高田城の蛇妻

福島県大沼郡会津美里町

昔、会津の高田城に小松右京大夫幸高という城主がおり、美しい奥方がいたが、奥方の出自は謎だった。ある日、殿様が狩りの帰りに雷神様のそばに来ると、馬が嘶いて棒立ちになった。見ると、美しい娘がしょんぼりとたたずんでいる。殿様は、置き去りにすることができず、城に連れて帰った。

この娘が奥方であり、殿さまには献身的に使え、幸福な日が続いていたという。ところが、隣国の新鶴城の横山左馬之介が攻め込んで来、その平和も破られた。重鎮たちが対策を論じるうちにも、水の枯れていた堀はやすやすと敵兵に越えられ、石垣に取りつかれた。

その時のことだったという。奥方が現れると、堀を見下ろしながら呪文を唱え、一心に祈った。すると堀の底から水が湧き、たちまちいっぱいの水となって敵兵は水におぼれた。

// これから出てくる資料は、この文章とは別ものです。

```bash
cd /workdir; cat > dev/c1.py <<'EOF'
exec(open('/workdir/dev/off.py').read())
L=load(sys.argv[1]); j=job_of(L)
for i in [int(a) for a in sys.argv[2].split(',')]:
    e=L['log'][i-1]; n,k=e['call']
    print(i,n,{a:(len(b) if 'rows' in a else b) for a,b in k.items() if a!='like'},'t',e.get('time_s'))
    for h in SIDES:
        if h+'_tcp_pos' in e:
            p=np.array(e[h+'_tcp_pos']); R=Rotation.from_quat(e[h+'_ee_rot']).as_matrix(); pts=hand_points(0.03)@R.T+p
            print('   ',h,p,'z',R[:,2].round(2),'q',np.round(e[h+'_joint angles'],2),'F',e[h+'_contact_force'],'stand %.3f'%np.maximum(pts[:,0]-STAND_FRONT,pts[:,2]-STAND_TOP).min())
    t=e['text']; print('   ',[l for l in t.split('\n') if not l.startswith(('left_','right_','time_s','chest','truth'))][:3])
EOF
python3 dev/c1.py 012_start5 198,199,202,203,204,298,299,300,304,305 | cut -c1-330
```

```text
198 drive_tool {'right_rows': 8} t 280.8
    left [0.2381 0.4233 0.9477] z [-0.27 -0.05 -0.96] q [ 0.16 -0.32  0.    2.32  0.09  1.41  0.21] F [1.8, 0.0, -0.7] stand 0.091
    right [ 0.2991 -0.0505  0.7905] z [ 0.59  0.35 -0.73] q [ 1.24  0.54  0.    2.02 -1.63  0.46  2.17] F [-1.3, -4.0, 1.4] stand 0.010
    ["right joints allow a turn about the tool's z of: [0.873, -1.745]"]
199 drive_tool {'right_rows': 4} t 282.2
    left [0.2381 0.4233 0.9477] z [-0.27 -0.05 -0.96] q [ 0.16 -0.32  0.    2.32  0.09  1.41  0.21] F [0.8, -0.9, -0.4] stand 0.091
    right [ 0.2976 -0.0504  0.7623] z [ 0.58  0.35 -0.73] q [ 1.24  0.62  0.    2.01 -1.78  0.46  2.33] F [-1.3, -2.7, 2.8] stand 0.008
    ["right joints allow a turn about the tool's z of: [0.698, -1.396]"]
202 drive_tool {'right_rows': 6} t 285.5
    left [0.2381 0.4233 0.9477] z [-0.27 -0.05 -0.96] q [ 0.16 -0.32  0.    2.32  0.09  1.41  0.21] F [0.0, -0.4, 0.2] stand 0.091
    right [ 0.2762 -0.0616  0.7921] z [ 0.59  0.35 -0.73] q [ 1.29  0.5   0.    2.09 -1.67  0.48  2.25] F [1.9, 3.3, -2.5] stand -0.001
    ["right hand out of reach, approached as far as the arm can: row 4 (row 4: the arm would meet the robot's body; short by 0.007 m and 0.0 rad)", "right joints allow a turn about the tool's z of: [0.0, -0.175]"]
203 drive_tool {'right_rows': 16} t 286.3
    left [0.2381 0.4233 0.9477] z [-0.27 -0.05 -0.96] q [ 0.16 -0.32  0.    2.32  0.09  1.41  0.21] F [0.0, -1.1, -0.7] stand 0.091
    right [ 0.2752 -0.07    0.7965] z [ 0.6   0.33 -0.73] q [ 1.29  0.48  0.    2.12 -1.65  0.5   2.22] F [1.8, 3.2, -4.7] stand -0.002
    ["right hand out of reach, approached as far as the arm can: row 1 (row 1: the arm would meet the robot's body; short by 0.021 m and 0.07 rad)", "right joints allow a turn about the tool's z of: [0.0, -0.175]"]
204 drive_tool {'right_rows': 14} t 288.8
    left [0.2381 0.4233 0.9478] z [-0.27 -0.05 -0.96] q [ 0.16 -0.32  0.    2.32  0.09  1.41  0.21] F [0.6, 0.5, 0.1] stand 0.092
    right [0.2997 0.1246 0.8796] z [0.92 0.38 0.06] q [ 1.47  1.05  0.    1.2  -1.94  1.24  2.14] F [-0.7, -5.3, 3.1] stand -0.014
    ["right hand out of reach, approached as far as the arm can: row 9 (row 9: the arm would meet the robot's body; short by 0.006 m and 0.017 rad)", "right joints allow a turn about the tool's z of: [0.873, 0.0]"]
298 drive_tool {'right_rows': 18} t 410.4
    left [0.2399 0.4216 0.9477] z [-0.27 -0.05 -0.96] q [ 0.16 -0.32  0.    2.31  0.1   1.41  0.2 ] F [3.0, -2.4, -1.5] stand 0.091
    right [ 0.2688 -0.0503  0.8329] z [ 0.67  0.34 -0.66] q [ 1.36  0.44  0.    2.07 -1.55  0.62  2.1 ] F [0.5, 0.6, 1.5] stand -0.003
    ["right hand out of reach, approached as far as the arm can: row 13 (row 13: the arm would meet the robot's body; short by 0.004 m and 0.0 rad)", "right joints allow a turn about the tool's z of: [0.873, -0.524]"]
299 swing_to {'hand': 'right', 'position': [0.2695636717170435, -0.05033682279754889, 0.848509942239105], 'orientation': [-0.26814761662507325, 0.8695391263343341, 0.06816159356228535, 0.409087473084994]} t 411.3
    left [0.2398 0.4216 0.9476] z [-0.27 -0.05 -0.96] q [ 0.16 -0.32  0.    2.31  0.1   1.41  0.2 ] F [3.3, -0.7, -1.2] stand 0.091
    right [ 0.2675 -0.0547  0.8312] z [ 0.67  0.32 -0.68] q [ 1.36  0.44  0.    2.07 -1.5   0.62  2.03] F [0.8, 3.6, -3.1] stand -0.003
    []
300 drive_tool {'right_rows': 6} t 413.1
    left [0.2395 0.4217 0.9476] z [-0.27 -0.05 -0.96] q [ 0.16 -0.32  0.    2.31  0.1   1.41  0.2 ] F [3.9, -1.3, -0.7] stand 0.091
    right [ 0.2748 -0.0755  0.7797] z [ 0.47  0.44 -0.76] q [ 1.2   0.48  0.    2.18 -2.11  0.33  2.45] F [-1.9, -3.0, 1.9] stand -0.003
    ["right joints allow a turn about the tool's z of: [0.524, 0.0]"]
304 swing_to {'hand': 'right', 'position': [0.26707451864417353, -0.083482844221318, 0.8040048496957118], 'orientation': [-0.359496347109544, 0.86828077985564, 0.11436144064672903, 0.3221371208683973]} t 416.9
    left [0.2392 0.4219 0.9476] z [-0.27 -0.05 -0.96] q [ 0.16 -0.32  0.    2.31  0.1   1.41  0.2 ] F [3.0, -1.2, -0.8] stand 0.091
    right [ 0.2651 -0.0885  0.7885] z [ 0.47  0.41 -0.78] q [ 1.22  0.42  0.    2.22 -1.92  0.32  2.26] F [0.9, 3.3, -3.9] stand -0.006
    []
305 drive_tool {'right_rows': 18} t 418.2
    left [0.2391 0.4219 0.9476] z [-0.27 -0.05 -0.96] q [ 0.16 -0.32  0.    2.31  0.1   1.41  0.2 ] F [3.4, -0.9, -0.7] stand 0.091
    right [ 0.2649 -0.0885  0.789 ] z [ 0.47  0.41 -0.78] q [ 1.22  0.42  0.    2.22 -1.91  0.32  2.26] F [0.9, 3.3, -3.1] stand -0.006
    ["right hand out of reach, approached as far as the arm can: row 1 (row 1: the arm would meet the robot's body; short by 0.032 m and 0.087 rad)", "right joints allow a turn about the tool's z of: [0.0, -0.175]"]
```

しかし、次の攻め入りでは火矢を打ち込まれ、たちまち城は炎上してしまった。そして天守閣が燃え落ちる時、火の中から一匹の大蛇が現れ、天に昇ったという。人々はあの大蛇は奥方だったに違いないと噂し、殿様は祟りを鎮めんとして普済寺という寺を建てた。今はもう寺もなく、布才地という名のみ残る。

みさと民話の会『会津 みさとのむかし話』
(歴史春秋出版)より要約

高田城は渋川氏の城であったとされ、同族の小俣幸高という人が史上に見える。これが小松右京大夫幸高か。蛇女房であり、蛇が城を守る話ではあるが、このように構成される筋の伝説は珍しいが、それが渋川氏のことであった、というならば、なくはない筋とも思える。

しかし、こう離れた会津にあって(おそらく榛名講というのもないだろう)、通じる話があるというのはよく考えると難しい。事と次第によっては、下っての榛名講などの信仰の形成に先んじて、渋川氏には蛇の奥方の話が古くからあった、ということにもなるかもしれない。